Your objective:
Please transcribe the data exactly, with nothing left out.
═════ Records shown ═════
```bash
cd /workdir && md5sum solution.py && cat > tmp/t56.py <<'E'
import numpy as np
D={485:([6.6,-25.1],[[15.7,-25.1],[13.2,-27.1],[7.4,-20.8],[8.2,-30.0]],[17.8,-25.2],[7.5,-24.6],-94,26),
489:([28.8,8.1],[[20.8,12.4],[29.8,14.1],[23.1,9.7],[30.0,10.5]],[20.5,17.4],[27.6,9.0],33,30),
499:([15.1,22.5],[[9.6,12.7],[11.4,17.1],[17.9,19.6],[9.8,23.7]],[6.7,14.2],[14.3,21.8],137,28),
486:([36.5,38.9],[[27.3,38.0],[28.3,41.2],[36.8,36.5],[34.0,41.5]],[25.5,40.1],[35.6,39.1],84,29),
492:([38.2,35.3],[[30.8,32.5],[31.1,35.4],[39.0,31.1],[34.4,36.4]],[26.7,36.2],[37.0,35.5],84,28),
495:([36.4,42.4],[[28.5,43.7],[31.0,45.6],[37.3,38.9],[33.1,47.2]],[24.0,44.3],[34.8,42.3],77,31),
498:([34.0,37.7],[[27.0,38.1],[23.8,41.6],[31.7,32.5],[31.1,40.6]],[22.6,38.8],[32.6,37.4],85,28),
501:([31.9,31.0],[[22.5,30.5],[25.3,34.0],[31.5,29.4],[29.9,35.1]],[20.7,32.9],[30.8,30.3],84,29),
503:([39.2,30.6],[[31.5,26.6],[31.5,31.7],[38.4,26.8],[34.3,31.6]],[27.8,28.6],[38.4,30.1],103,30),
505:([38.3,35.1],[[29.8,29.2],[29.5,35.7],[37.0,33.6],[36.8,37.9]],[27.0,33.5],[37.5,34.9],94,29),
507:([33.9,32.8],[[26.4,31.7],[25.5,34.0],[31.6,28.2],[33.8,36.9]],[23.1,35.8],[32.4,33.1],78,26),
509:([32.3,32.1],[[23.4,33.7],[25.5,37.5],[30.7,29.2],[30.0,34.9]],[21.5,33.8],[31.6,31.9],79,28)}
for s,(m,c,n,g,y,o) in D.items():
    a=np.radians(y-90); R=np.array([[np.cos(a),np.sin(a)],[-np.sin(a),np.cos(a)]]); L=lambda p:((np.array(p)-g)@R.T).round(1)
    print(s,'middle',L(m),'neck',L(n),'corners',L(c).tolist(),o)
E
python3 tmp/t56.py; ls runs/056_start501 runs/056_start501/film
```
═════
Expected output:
```bash
cd /workdir && md5sum solution.py && cat > tmp/t56.py <<'E'
import numpy as np
D={485:([6.6,-25.1],[[15.7,-25.1],[13.2,-27.1],[7.4,-20.8],[8.2,-30.0]],[17.8,-25.2],[7.5,-24.6],-94,26),
489:([28.8,8.1],[[20.8,12.4],[29.8,14.1],[23.1,9.7],[30.0,10.5]],[20.5,17.4],[27.6,9.0],33,30),
499:([15.1,22.5],[[9.6,12.7],[11.4,17.1],[17.9,19.6],[9.8,23.7]],[6.7,14.2],[14.3,21.8],137,28),
486:([36.5,38.9],[[27.3,38.0],[28.3,41.2],[36.8,36.5],[34.0,41.5]],[25.5,40.1],[35.6,39.1],84,29),
492:([38.2,35.3],[[30.8,32.5],[31.1,35.4],[39.0,31.1],[34.4,36.4]],[26.7,36.2],[37.0,35.5],84,28),
495:([36.4,42.4],[[28.5,43.7],[31.0,45.6],[37.3,38.9],[33.1,47.2]],[24.0,44.3],[34.8,42.3],77,31),
498:([34.0,37.7],[[27.0,38.1],[23.8,41.6],[31.7,32.5],[31.1,40.6]],[22.6,38.8],[32.6,37.4],85,28),
501:([31.9,31.0],[[22.5,30.5],[25.3,34.0],[31.5,29.4],[29.9,35.1]],[20.7,32.9],[30.8,30.3],84,29),
503:([39.2,30.6],[[31.5,26.6],[31.5,31.7],[38.4,26.8],[34.3,31.6]],[27.8,28.6],[38.4,30.1],103,30),
505:([38.3,35.1],[[29.8,29.2],[29.5,35.7],[37.0,33.6],[36.8,37.9]],[27.0,33.5],[37.5,34.9],94,29),
507:([33.9,32.8],[[26.4,31.7],[25.5,34.0],[31.6,28.2],[33.8,36.9]],[23.1,35.8],[32.4,33.1],78,26),
509:([32.3,32.1],[[23.4,33.7],[25.5,37.5],[30.7,29.2],[30.0,34.9]],[21.5,33.8],[31.6,31.9],79,28)}
for s,(m,c,n,g,y,o) in D.items():
    a=np.radians(y-90); R=np.array([[np.cos(a),np.sin(a)],[-np.sin(a),np.cos(a)]]); L=lambda p:((np.array(p)-g)@R.T).round(1)
    print(s,'middle',L(m),'neck',L(n),'corners',L(c).tolist(),o)
E
python3 tmp/t56.py; ls runs/056_start501 runs/056_start501/film
```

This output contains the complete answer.